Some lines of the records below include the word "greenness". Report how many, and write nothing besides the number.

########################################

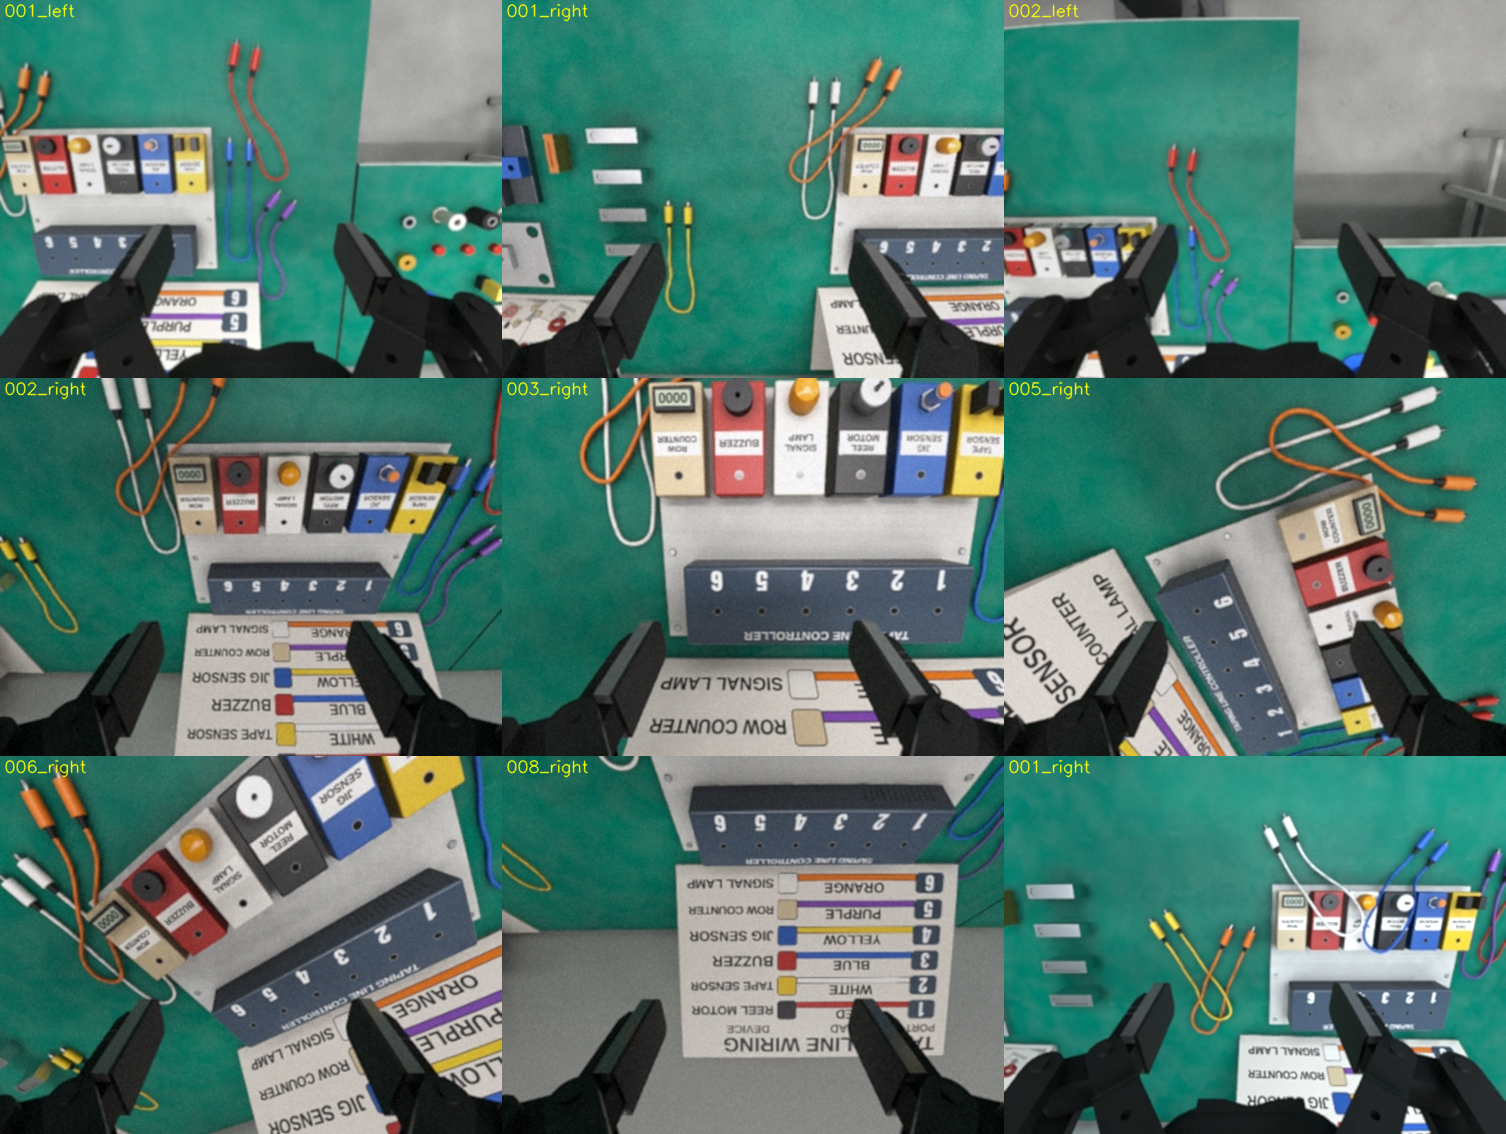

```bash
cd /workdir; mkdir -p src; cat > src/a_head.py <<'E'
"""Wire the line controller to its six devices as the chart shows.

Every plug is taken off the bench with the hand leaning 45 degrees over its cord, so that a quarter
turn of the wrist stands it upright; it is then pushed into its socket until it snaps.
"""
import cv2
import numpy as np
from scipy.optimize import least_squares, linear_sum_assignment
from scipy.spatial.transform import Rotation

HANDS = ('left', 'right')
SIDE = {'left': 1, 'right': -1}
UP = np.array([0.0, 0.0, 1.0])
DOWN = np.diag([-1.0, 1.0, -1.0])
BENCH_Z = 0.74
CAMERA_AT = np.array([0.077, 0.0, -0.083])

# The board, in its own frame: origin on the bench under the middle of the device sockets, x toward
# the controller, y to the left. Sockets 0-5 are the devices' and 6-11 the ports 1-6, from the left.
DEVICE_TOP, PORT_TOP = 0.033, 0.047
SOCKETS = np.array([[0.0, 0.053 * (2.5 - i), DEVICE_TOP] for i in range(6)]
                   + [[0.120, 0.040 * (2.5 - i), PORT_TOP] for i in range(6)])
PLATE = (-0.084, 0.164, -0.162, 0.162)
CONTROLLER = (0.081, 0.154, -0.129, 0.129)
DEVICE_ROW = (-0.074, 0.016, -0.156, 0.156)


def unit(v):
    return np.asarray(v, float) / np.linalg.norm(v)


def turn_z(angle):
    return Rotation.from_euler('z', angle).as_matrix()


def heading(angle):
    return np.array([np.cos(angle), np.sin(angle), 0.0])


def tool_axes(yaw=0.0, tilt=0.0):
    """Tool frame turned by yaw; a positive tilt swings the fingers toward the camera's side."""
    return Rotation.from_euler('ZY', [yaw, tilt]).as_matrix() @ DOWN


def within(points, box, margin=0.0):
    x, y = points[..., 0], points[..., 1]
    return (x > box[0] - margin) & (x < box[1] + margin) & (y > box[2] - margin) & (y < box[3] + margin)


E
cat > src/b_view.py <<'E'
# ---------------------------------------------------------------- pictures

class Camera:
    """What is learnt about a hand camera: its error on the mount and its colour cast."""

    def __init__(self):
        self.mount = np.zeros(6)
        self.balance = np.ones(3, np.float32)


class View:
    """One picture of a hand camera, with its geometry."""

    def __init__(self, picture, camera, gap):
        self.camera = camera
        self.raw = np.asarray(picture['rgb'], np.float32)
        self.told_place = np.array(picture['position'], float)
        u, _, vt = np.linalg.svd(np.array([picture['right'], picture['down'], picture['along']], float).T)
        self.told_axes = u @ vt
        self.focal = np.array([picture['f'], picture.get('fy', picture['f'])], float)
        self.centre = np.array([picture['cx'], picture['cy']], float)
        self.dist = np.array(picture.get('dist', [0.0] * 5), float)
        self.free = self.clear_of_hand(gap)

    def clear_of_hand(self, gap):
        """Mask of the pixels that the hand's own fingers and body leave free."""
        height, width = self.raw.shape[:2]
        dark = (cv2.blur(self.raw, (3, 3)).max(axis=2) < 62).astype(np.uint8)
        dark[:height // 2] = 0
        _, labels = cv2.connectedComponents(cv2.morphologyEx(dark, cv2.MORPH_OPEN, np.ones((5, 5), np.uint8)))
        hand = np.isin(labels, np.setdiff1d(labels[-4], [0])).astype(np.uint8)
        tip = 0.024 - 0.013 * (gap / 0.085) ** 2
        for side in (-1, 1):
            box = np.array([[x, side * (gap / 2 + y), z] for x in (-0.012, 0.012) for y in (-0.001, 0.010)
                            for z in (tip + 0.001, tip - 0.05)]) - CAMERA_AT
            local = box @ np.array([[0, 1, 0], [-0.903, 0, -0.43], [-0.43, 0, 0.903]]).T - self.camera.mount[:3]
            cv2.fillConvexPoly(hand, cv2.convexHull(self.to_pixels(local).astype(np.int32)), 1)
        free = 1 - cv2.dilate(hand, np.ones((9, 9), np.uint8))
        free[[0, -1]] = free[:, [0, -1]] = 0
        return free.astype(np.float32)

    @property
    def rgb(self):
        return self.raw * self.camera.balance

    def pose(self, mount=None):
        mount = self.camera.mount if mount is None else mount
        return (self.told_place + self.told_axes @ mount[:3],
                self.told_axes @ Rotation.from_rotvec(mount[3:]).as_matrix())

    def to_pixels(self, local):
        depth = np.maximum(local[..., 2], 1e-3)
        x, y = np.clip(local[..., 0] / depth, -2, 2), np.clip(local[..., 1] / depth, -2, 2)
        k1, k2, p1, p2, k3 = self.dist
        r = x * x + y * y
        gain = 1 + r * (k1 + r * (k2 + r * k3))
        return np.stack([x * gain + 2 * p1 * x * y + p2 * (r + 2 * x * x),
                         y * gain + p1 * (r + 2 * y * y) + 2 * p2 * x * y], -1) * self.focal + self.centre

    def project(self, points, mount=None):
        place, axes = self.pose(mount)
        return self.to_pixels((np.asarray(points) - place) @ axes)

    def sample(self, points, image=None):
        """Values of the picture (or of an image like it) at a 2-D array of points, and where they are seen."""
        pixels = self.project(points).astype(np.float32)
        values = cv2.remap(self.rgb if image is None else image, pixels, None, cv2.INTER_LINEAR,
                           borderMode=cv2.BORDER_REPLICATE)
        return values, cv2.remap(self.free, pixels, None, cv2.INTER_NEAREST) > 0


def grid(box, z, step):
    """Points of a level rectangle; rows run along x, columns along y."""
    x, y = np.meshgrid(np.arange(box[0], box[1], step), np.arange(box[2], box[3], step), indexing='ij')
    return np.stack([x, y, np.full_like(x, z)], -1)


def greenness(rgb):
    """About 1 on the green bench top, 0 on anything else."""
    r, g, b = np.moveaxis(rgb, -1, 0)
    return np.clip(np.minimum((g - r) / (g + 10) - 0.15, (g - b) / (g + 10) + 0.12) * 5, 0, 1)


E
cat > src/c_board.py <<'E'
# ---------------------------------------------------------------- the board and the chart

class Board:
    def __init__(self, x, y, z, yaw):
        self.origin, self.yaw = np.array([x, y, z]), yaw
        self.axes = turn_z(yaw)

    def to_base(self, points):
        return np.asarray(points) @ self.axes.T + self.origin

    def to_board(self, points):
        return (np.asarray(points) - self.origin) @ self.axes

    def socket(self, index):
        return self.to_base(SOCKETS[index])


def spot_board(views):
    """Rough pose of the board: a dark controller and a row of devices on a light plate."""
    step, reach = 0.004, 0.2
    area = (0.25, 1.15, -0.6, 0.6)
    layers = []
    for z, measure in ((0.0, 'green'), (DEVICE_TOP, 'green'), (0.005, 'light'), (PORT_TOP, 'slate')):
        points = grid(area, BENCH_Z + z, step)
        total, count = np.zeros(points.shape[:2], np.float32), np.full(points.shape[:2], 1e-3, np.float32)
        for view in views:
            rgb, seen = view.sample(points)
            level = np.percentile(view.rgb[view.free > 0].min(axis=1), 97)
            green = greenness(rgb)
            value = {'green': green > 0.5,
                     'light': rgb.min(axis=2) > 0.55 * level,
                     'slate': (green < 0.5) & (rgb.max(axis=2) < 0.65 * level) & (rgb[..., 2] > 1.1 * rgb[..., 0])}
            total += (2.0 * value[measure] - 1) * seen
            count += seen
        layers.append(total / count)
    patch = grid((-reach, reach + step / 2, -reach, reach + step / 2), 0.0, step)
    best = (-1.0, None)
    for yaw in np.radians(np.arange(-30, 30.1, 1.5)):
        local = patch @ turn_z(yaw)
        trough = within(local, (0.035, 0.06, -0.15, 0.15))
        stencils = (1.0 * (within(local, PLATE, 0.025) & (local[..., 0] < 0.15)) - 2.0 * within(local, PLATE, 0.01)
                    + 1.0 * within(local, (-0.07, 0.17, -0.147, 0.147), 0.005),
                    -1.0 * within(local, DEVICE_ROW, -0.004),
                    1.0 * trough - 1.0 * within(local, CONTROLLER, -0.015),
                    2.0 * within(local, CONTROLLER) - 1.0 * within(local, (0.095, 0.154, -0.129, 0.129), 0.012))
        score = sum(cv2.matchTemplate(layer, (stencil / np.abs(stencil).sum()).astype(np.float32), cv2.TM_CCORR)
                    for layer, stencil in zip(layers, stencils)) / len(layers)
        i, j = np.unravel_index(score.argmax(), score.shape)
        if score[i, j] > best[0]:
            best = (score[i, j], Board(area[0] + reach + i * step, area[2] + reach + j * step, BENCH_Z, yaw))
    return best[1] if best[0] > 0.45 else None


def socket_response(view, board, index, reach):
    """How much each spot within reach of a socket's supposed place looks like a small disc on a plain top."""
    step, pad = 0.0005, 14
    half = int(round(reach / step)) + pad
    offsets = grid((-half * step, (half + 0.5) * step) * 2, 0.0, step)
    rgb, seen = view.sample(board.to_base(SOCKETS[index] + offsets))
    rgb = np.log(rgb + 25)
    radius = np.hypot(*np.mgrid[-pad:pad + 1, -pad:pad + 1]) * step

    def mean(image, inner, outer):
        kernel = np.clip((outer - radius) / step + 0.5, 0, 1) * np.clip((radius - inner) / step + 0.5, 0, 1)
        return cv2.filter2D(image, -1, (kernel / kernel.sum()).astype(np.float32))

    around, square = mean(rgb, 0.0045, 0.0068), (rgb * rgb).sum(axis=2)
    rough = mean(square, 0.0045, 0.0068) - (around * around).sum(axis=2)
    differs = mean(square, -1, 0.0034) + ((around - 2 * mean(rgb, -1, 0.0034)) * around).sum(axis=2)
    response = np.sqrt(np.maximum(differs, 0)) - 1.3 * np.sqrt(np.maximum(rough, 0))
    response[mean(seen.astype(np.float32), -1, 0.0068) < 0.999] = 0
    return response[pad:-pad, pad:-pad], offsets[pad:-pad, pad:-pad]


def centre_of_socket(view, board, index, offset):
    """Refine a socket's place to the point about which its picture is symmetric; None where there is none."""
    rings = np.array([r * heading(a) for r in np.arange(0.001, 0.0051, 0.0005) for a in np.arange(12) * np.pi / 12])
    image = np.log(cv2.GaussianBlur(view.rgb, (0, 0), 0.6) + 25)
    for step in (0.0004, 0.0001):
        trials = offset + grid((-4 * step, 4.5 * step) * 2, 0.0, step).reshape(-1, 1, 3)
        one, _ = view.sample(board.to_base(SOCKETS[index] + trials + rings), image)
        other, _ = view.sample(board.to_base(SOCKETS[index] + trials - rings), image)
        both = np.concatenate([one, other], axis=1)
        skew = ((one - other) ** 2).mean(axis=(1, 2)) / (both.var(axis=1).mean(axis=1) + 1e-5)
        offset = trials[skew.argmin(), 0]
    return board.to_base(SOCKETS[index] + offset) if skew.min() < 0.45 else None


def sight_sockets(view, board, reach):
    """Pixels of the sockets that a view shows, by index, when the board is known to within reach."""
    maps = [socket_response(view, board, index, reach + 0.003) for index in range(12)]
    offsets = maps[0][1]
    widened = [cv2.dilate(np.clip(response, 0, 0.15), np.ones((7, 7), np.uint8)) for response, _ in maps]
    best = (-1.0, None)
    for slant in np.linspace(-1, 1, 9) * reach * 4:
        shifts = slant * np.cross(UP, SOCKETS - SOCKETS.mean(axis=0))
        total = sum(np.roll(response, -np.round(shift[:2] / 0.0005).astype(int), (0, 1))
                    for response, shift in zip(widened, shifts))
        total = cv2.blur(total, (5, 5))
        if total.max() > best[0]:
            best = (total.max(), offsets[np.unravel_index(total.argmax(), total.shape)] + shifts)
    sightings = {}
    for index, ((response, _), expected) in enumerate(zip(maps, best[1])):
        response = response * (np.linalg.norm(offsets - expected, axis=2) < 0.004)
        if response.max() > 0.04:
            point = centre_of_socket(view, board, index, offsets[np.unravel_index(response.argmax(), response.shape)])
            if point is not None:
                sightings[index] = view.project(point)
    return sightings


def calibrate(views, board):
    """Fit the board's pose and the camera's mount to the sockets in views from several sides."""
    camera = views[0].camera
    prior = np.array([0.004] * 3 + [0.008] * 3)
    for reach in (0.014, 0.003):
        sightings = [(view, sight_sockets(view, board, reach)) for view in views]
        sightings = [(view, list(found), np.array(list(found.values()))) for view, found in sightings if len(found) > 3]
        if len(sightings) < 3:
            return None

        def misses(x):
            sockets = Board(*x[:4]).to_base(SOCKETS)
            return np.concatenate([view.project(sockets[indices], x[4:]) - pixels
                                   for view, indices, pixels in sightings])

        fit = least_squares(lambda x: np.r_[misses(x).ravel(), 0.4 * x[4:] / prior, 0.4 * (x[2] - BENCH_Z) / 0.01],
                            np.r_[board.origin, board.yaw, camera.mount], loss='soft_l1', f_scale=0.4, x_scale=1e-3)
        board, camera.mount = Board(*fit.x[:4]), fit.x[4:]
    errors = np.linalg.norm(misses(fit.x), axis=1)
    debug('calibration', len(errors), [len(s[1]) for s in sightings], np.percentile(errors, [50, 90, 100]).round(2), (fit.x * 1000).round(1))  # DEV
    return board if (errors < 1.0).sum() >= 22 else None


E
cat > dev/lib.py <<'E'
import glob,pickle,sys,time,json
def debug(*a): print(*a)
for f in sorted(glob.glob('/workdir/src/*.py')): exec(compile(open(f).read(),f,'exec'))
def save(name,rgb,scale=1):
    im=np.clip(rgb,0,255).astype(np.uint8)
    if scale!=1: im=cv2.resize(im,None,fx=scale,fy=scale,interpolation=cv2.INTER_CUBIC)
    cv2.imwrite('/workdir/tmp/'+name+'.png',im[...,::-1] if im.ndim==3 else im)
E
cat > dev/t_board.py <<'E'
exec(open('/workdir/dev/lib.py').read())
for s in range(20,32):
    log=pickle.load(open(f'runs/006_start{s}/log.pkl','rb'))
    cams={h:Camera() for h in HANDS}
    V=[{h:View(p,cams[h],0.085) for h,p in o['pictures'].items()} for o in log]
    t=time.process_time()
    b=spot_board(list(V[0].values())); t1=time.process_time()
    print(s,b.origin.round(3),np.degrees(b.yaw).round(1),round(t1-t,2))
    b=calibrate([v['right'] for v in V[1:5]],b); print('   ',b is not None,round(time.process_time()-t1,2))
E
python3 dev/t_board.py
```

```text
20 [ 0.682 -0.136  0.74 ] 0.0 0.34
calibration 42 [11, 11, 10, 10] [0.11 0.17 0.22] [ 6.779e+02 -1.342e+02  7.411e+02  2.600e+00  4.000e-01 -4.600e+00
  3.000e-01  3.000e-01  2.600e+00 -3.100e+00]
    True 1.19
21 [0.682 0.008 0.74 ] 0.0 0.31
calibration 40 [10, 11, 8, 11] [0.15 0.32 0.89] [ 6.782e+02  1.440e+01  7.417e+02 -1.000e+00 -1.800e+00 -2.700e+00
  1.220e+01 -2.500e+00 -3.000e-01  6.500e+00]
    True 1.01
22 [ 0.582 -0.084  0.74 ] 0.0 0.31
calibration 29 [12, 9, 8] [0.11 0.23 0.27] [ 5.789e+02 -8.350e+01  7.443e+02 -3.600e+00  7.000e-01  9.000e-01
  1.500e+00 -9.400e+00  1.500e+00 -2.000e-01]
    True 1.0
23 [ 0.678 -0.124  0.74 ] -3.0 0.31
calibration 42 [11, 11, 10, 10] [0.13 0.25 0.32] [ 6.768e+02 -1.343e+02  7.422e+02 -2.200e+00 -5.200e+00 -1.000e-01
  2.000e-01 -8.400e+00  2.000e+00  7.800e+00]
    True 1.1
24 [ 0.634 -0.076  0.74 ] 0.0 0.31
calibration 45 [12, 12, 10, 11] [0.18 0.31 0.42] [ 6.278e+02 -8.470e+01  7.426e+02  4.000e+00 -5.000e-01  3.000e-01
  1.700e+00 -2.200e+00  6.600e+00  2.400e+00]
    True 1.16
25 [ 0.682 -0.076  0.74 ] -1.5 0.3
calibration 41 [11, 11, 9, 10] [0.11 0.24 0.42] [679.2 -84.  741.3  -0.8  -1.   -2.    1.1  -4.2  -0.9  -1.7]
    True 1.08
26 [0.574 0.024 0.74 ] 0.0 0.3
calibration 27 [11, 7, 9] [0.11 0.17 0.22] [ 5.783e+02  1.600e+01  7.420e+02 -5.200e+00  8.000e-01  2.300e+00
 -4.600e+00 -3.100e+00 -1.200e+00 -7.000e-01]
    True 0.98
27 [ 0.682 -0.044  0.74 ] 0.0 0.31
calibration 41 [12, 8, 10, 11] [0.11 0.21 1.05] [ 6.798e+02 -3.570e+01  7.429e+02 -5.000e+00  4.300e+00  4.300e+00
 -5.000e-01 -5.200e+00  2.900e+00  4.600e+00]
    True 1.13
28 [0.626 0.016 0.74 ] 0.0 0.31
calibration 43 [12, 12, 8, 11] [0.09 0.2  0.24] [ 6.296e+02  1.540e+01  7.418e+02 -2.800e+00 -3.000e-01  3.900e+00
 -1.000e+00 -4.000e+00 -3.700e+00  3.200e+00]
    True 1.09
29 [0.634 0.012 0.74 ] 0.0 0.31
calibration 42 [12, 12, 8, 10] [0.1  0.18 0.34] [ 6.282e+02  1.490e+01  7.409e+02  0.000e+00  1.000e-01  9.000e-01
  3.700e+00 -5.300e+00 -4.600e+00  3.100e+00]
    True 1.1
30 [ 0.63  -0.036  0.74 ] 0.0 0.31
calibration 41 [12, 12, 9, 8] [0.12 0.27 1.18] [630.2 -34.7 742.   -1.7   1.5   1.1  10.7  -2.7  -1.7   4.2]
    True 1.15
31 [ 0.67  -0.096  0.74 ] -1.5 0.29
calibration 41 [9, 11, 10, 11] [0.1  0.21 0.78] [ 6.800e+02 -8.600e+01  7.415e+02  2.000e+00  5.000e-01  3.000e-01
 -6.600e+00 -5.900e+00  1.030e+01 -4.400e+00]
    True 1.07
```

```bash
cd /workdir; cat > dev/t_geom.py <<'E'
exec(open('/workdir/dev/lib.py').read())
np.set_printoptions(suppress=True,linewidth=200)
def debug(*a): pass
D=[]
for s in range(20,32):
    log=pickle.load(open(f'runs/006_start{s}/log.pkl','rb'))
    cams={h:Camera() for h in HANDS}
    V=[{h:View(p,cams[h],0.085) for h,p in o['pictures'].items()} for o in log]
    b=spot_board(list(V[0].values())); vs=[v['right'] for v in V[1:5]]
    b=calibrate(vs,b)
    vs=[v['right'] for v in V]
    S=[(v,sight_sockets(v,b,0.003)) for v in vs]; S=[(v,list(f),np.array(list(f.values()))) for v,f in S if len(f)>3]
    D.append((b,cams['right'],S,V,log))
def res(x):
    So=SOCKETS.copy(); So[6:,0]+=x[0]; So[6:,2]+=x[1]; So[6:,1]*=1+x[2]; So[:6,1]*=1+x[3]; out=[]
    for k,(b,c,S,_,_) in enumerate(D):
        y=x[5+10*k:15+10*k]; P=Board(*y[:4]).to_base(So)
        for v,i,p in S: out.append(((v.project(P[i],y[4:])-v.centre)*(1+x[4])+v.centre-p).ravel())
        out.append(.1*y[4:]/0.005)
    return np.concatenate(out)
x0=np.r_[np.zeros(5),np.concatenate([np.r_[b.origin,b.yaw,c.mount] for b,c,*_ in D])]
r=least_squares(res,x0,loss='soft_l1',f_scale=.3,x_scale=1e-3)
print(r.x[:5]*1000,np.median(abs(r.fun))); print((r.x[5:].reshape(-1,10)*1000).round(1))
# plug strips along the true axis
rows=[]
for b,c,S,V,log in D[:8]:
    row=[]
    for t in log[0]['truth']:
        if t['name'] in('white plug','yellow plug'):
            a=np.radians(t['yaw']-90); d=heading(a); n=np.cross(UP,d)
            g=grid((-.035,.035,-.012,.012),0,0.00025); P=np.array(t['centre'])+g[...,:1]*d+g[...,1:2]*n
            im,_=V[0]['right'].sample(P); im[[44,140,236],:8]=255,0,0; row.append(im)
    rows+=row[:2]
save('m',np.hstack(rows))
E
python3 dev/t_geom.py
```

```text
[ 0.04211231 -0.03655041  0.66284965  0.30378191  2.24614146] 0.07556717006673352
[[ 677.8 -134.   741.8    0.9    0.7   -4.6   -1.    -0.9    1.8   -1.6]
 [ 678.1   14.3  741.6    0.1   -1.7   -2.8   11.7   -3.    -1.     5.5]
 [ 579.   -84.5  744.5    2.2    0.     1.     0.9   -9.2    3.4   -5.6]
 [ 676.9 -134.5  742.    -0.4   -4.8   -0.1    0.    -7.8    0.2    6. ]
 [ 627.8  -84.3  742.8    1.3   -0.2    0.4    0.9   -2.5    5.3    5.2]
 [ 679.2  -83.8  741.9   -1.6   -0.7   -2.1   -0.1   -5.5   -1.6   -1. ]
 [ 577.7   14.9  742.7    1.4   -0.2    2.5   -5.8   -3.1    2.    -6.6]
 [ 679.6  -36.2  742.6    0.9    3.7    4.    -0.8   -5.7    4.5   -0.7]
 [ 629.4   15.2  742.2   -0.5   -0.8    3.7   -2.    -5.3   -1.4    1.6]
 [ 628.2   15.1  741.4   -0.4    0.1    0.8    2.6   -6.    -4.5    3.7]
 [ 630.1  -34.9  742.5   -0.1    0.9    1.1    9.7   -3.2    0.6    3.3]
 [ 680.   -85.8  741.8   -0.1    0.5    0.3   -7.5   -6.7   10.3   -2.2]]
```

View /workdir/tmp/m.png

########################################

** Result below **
2